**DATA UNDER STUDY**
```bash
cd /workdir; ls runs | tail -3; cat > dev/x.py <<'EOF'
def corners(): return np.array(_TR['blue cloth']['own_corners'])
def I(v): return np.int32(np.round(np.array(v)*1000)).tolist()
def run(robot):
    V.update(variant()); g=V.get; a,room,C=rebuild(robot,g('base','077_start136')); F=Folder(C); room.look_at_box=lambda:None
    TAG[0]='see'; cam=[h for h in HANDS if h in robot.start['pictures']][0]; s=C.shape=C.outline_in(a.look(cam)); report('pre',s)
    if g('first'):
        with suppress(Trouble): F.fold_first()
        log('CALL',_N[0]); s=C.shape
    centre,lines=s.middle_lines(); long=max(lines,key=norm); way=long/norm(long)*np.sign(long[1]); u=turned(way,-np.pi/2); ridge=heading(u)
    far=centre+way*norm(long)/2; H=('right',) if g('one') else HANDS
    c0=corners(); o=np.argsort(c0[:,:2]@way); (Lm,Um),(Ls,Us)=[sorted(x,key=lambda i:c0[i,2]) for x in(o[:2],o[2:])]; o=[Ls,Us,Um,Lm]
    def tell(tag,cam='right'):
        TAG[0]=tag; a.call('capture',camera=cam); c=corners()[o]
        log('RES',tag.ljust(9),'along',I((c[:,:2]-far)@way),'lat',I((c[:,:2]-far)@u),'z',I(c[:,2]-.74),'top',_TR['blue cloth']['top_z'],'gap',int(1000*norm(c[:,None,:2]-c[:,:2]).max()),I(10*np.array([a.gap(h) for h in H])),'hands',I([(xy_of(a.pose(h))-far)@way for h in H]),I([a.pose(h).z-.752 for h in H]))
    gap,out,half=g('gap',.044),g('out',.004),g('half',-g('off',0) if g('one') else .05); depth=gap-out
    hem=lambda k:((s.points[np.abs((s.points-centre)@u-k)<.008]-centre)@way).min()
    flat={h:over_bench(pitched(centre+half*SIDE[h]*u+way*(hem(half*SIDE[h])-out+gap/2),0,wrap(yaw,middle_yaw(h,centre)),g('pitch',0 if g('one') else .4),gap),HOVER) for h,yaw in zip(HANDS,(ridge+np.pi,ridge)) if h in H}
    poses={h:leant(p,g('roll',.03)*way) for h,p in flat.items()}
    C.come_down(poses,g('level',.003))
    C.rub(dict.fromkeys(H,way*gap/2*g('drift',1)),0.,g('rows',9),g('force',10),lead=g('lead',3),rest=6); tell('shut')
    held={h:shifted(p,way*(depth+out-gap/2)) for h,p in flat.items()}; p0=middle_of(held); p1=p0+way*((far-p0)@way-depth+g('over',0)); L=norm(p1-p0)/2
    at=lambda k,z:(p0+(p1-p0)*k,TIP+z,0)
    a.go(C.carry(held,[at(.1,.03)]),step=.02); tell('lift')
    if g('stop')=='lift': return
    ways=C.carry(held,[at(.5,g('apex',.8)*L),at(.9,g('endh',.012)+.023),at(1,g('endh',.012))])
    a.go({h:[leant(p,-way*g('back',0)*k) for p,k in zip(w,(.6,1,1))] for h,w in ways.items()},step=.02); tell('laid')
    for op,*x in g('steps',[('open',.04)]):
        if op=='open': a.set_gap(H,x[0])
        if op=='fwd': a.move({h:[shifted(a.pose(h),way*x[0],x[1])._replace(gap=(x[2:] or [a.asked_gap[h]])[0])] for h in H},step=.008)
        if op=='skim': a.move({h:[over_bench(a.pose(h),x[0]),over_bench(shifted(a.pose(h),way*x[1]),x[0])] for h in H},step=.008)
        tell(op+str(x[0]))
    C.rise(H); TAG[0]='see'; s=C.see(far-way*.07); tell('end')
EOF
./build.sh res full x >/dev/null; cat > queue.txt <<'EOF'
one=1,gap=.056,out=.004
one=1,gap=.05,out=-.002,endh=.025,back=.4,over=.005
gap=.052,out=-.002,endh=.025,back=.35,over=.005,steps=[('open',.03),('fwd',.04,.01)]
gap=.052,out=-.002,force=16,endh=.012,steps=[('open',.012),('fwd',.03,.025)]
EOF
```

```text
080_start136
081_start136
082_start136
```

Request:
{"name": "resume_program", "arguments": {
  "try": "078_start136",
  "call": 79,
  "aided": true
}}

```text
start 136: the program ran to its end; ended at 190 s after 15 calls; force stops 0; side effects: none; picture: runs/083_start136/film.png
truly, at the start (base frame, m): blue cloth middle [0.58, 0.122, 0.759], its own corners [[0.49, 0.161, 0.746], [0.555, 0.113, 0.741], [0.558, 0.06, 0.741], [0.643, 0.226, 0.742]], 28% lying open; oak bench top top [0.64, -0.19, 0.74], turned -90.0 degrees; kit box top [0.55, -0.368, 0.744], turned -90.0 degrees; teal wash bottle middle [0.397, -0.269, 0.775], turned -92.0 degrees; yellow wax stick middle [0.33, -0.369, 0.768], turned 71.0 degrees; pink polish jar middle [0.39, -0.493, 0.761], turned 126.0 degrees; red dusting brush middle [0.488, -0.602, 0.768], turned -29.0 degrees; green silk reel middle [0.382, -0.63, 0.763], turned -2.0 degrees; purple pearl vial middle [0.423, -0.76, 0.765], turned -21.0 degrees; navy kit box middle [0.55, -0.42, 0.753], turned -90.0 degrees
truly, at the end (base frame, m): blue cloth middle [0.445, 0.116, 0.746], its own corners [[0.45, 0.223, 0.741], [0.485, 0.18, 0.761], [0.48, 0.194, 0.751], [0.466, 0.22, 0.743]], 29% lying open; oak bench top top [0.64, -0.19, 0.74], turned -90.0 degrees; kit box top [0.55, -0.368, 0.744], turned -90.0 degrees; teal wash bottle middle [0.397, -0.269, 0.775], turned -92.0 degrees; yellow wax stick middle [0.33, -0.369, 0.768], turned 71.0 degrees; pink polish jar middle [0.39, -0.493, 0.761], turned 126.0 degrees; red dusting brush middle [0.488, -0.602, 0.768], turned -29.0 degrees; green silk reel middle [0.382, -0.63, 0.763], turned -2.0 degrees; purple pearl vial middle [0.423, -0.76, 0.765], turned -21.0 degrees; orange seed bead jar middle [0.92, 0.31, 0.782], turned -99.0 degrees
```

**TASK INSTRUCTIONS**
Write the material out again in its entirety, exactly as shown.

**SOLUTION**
```bash
cd /workdir; ls runs | tail -3; cat > dev/x.py <<'EOF'
def corners(): return np.array(_TR['blue cloth']['own_corners'])
def I(v): return np.int32(np.round(np.array(v)*1000)).tolist()
def run(robot):
    V.update(variant()); g=V.get; a,room,C=rebuild(robot,g('base','077_start136')); F=Folder(C); room.look_at_box=lambda:None
    TAG[0]='see'; cam=[h for h in HANDS if h in robot.start['pictures']][0]; s=C.shape=C.outline_in(a.look(cam)); report('pre',s)
    if g('first'):
        with suppress(Trouble): F.fold_first()
        log('CALL',_N[0]); s=C.shape
    centre,lines=s.middle_lines(); long=max(lines,key=norm); way=long/norm(long)*np.sign(long[1]); u=turned(way,-np.pi/2); ridge=heading(u)
    far=centre+way*norm(long)/2; H=('right',) if g('one') else HANDS
    c0=corners(); o=np.argsort(c0[:,:2]@way); (Lm,Um),(Ls,Us)=[sorted(x,key=lambda i:c0[i,2]) for x in(o[:2],o[2:])]; o=[Ls,Us,Um,Lm]
    def tell(tag,cam='right'):
        TAG[0]=tag; a.call('capture',camera=cam); c=corners()[o]
        log('RES',tag.ljust(9),'along',I((c[:,:2]-far)@way),'lat',I((c[:,:2]-far)@u),'z',I(c[:,2]-.74),'top',_TR['blue cloth']['top_z'],'gap',int(1000*norm(c[:,None,:2]-c[:,:2]).max()),I(10*np.array([a.gap(h) for h in H])),'hands',I([(xy_of(a.pose(h))-far)@way for h in H]),I([a.pose(h).z-.752 for h in H]))
    gap,out,half=g('gap',.044),g('out',.004),g('half',-g('off',0) if g('one') else .05); depth=gap-out
    hem=lambda k:((s.points[np.abs((s.points-centre)@u-k)<.008]-centre)@way).min()
    flat={h:over_bench(pitched(centre+half*SIDE[h]*u+way*(hem(half*SIDE[h])-out+gap/2),0,wrap(yaw,middle_yaw(h,centre)),g('pitch',0 if g('one') else .4),gap),HOVER) for h,yaw in zip(HANDS,(ridge+np.pi,ridge)) if h in H}
    poses={h:leant(p,g('roll',.03)*way) for h,p in flat.items()}
    C.come_down(poses,g('level',.003))
    C.rub(dict.fromkeys(H,way*gap/2*g('drift',1)),0.,g('rows',9),g('force',10),lead=g('lead',3),rest=6); tell('shut')
    held={h:shifted(p,way*(depth+out-gap/2)) for h,p in flat.items()}; p0=middle_of(held); p1=p0+way*((far-p0)@way-depth+g('over',0)); L=norm(p1-p0)/2
    at=lambda k,z:(p0+(p1-p0)*k,TIP+z,0)
    a.go(C.carry(held,[at(.1,.03)]),step=.02); tell('lift')
    if g('stop')=='lift': return
    ways=C.carry(held,[at(.5,g('apex',.8)*L),at(.9,g('endh',.012)+.023),at(1,g('endh',.012))])
    a.go({h:[leant(p,-way*g('back',0)*k) for p,k in zip(w,(.6,1,1))] for h,w in ways.items()},step=.02); tell('laid')
    for op,*x in g('steps',[('open',.04)]):
        if op=='open': a.set_gap(H,x[0])
        if op=='fwd': a.move({h:[shifted(a.pose(h),way*x[0],x[1])._replace(gap=(x[2:] or [a.asked_gap[h]])[0])] for h in H},step=.008)
        if op=='skim': a.move({h:[over_bench(a.pose(h),x[0]),over_bench(shifted(a.pose(h),way*x[1]),x[0])] for h in H},step=.008)
        tell(op+str(x[0]))
    C.rise(H); TAG[0]='see'; s=C.see(far-way*.07); tell('end')
EOF
./build.sh res full x >/dev/null; cat > queue.txt <<'EOF'
one=1,gap=.056,out=.004
one=1,gap=.05,out=-.002,endh=.025,back=.4,over=.005
gap=.052,out=-.002,endh=.025,back=.35,over=.005,steps=[('open',.03),('fwd',.04,.01)]
gap=.052,out=-.002,force=16,endh=.012,steps=[('open',.012),('fwd',.03,.025)]
EOF
```

```text
080_start136
081_start136
082_start136
```

Request:
{"name": "resume_program", "arguments": {
  "try": "078_start136",
  "call": 79,
  "aided": true
}}

```text
start 136: the program ran to its end; ended at 190 s after 15 calls; force stops 0; side effects: none; picture: runs/083_start136/film.png
truly, at the start (base frame, m): blue cloth middle [0.58, 0.122, 0.759], its own corners [[0.49, 0.161, 0.746], [0.555, 0.113, 0.741], [0.558, 0.06, 0.741], [0.643, 0.226, 0.742]], 28% lying open; oak bench top top [0.64, -0.19, 0.74], turned -90.0 degrees; kit box top [0.55, -0.368, 0.744], turned -90.0 degrees; teal wash bottle middle [0.397, -0.269, 0.775], turned -92.0 degrees; yellow wax stick middle [0.33, -0.369, 0.768], turned 71.0 degrees; pink polish jar middle [0.39, -0.493, 0.761], turned 126.0 degrees; red dusting brush middle [0.488, -0.602, 0.768], turned -29.0 degrees; green silk reel middle [0.382, -0.63, 0.763], turned -2.0 degrees; purple pearl vial middle [0.423, -0.76, 0.765], turned -21.0 degrees; navy kit box middle [0.55, -0.42, 0.753], turned -90.0 degrees
truly, at the end (base frame, m): blue cloth middle [0.445, 0.116, 0.746], its own corners [[0.45, 0.223, 0.741], [0.485, 0.18, 0.761], [0.48, 0.194, 0.751], [0.466, 0.22, 0.743]], 29% lying open; oak bench top top [0.64, -0.19, 0.74], turned -90.0 degrees; kit box top [0.55, -0.368, 0.744], turned -90.0 degrees; teal wash bottle middle [0.397, -0.269, 0.775], turned -92.0 degrees; yellow wax stick middle [0.33, -0.369, 0.768], turned 71.0 degrees; pink polish jar middle [0.39, -0.493, 0.761], turned 126.0 degrees; red dusting brush middle [0.488, -0.602, 0.768], turned -29.0 degrees; green silk reel middle [0.382, -0.63, 0.763], turned -2.0 degrees; purple pearl vial middle [0.423, -0.76, 0.765], turned -21.0 degrees; orange seed bead jar middle [0.92, 0.31, 0.782], turned -99.0 degrees
```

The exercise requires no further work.